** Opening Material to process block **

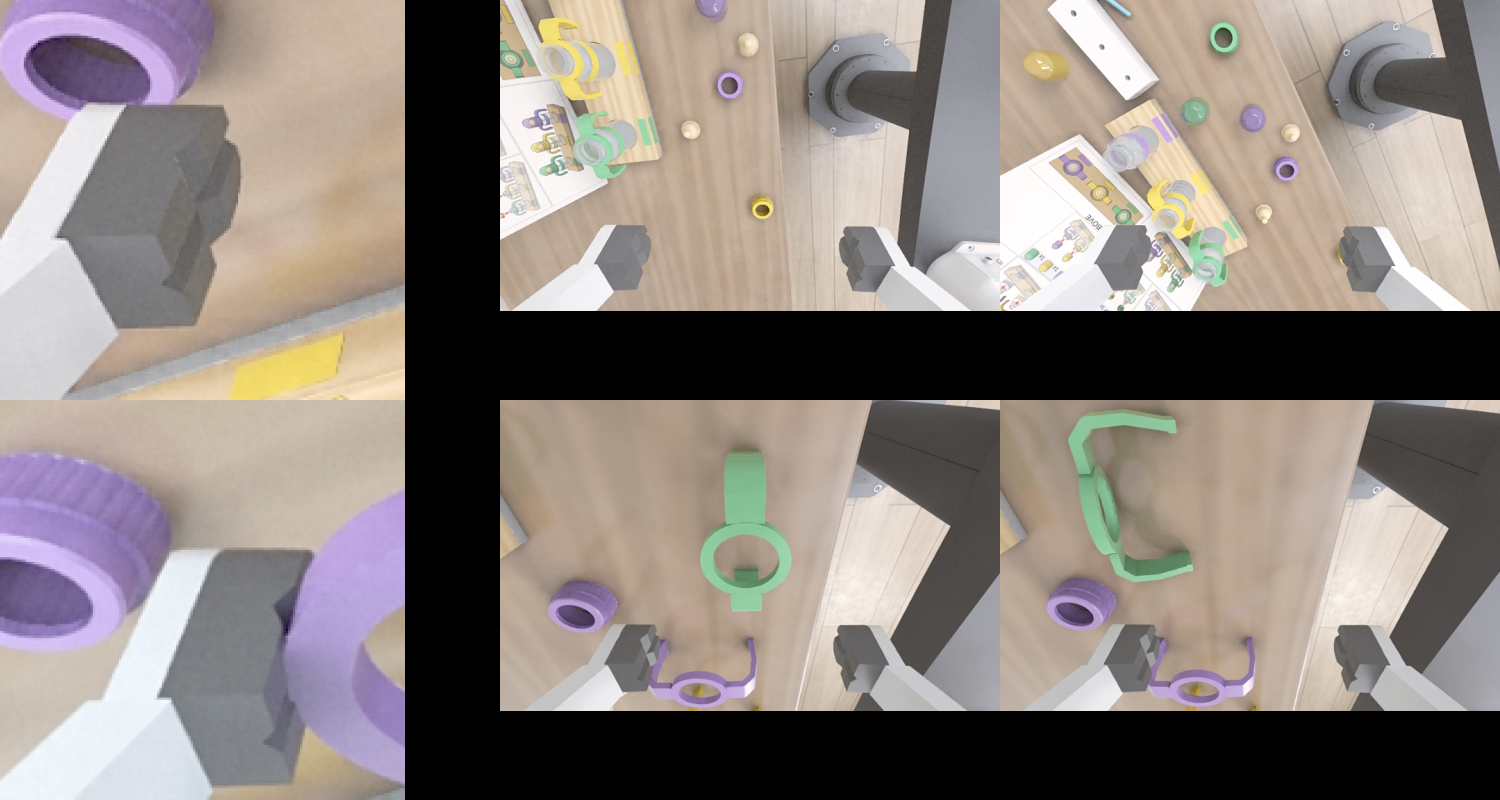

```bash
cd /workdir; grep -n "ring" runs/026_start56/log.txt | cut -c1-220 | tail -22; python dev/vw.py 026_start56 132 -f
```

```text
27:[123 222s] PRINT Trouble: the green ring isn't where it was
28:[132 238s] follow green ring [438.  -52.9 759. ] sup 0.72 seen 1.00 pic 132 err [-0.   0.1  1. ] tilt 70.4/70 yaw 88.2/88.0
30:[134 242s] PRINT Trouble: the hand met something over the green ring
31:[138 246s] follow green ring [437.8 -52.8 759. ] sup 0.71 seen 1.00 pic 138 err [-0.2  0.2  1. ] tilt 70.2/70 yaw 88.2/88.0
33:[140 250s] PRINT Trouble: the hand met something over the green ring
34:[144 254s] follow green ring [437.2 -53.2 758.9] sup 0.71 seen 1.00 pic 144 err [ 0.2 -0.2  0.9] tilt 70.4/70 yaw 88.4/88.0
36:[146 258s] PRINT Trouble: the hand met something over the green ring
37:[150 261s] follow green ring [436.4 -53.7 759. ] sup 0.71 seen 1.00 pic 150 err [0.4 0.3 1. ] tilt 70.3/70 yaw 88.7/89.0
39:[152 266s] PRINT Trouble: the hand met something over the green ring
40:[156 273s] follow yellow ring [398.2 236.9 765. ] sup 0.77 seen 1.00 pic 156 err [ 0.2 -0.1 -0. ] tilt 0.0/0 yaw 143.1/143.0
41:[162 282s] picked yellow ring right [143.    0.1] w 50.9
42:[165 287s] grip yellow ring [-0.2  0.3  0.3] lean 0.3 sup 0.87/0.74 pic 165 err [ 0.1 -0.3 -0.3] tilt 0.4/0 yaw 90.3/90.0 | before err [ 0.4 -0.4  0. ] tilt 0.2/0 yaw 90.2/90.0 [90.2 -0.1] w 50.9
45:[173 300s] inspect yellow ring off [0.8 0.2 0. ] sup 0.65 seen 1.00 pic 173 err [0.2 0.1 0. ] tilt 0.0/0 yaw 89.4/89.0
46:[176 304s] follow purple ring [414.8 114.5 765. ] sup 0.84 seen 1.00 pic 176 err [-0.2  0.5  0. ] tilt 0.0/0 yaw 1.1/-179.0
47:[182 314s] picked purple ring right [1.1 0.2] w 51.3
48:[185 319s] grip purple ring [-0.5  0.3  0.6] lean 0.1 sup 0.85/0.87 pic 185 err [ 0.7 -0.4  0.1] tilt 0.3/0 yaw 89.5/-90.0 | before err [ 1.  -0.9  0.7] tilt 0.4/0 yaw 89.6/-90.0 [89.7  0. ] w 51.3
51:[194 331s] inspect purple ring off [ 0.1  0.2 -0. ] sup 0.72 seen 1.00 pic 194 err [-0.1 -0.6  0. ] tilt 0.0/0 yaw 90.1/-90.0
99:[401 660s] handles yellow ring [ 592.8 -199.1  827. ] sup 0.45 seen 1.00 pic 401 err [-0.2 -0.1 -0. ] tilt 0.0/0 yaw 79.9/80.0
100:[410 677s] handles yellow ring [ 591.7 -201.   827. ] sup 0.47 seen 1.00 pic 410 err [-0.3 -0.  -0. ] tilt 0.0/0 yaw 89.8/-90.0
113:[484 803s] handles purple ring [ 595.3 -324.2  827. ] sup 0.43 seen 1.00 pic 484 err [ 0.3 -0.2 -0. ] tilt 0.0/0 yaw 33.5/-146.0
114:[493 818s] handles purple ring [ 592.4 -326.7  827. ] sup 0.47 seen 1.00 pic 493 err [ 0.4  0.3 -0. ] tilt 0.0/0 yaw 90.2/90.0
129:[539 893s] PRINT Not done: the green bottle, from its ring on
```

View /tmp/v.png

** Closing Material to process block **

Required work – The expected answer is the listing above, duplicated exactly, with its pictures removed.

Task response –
```bash
cd /workdir; grep -n "ring" runs/026_start56/log.txt | cut -c1-220 | tail -22; python dev/vw.py 026_start56 132 -f
```

```text
27:[123 222s] PRINT Trouble: the green ring isn't where it was
28:[132 238s] follow green ring [438.  -52.9 759. ] sup 0.72 seen 1.00 pic 132 err [-0.   0.1  1. ] tilt 70.4/70 yaw 88.2/88.0
30:[134 242s] PRINT Trouble: the hand met something over the green ring
31:[138 246s] follow green ring [437.8 -52.8 759. ] sup 0.71 seen 1.00 pic 138 err [-0.2  0.2  1. ] tilt 70.2/70 yaw 88.2/88.0
33:[140 250s] PRINT Trouble: the hand met something over the green ring
34:[144 254s] follow green ring [437.2 -53.2 758.9] sup 0.71 seen 1.00 pic 144 err [ 0.2 -0.2  0.9] tilt 70.4/70 yaw 88.4/88.0
36:[146 258s] PRINT Trouble: the hand met something over the green ring
37:[150 261s] follow green ring [436.4 -53.7 759. ] sup 0.71 seen 1.00 pic 150 err [0.4 0.3 1. ] tilt 70.3/70 yaw 88.7/89.0
39:[152 266s] PRINT Trouble: the hand met something over the green ring
40:[156 273s] follow yellow ring [398.2 236.9 765. ] sup 0.77 seen 1.00 pic 156 err [ 0.2 -0.1 -0. ] tilt 0.0/0 yaw 143.1/143.0
41:[162 282s] picked yellow ring right [143.    0.1] w 50.9
42:[165 287s] grip yellow ring [-0.2  0.3  0.3] lean 0.3 sup 0.87/0.74 pic 165 err [ 0.1 -0.3 -0.3] tilt 0.4/0 yaw 90.3/90.0 | before err [ 0.4 -0.4  0. ] tilt 0.2/0 yaw 90.2/90.0 [90.2 -0.1] w 50.9
45:[173 300s] inspect yellow ring off [0.8 0.2 0. ] sup 0.65 seen 1.00 pic 173 err [0.2 0.1 0. ] tilt 0.0/0 yaw 89.4/89.0
46:[176 304s] follow purple ring [414.8 114.5 765. ] sup 0.84 seen 1.00 pic 176 err [-0.2  0.5  0. ] tilt 0.0/0 yaw 1.1/-179.0
47:[182 314s] picked purple ring right [1.1 0.2] w 51.3
48:[185 319s] grip purple ring [-0.5  0.3  0.6] lean 0.1 sup 0.85/0.87 pic 185 err [ 0.7 -0.4  0.1] tilt 0.3/0 yaw 89.5/-90.0 | before err [ 1.  -0.9  0.7] tilt 0.4/0 yaw 89.6/-90.0 [89.7  0. ] w 51.3
51:[194 331s] inspect purple ring off [ 0.1  0.2 -0. ] sup 0.72 seen 1.00 pic 194 err [-0.1 -0.6  0. ] tilt 0.0/0 yaw 90.1/-90.0
99:[401 660s] handles yellow ring [ 592.8 -199.1  827. ] sup 0.45 seen 1.00 pic 401 err [-0.2 -0.1 -0. ] tilt 0.0/0 yaw 79.9/80.0
100:[410 677s] handles yellow ring [ 591.7 -201.   827. ] sup 0.47 seen 1.00 pic 410 err [-0.3 -0.  -0. ] tilt 0.0/0 yaw 89.8/-90.0
113:[484 803s] handles purple ring [ 595.3 -324.2  827. ] sup 0.43 seen 1.00 pic 484 err [ 0.3 -0.2 -0. ] tilt 0.0/0 yaw 33.5/-146.0
114:[493 818s] handles purple ring [ 592.4 -326.7  827. ] sup 0.47 seen 1.00 pic 493 err [ 0.4  0.3 -0. ] tilt 0.0/0 yaw 90.2/90.0
129:[539 893s] PRINT Not done: the green bottle, from its ring on
```

View /tmp/v.png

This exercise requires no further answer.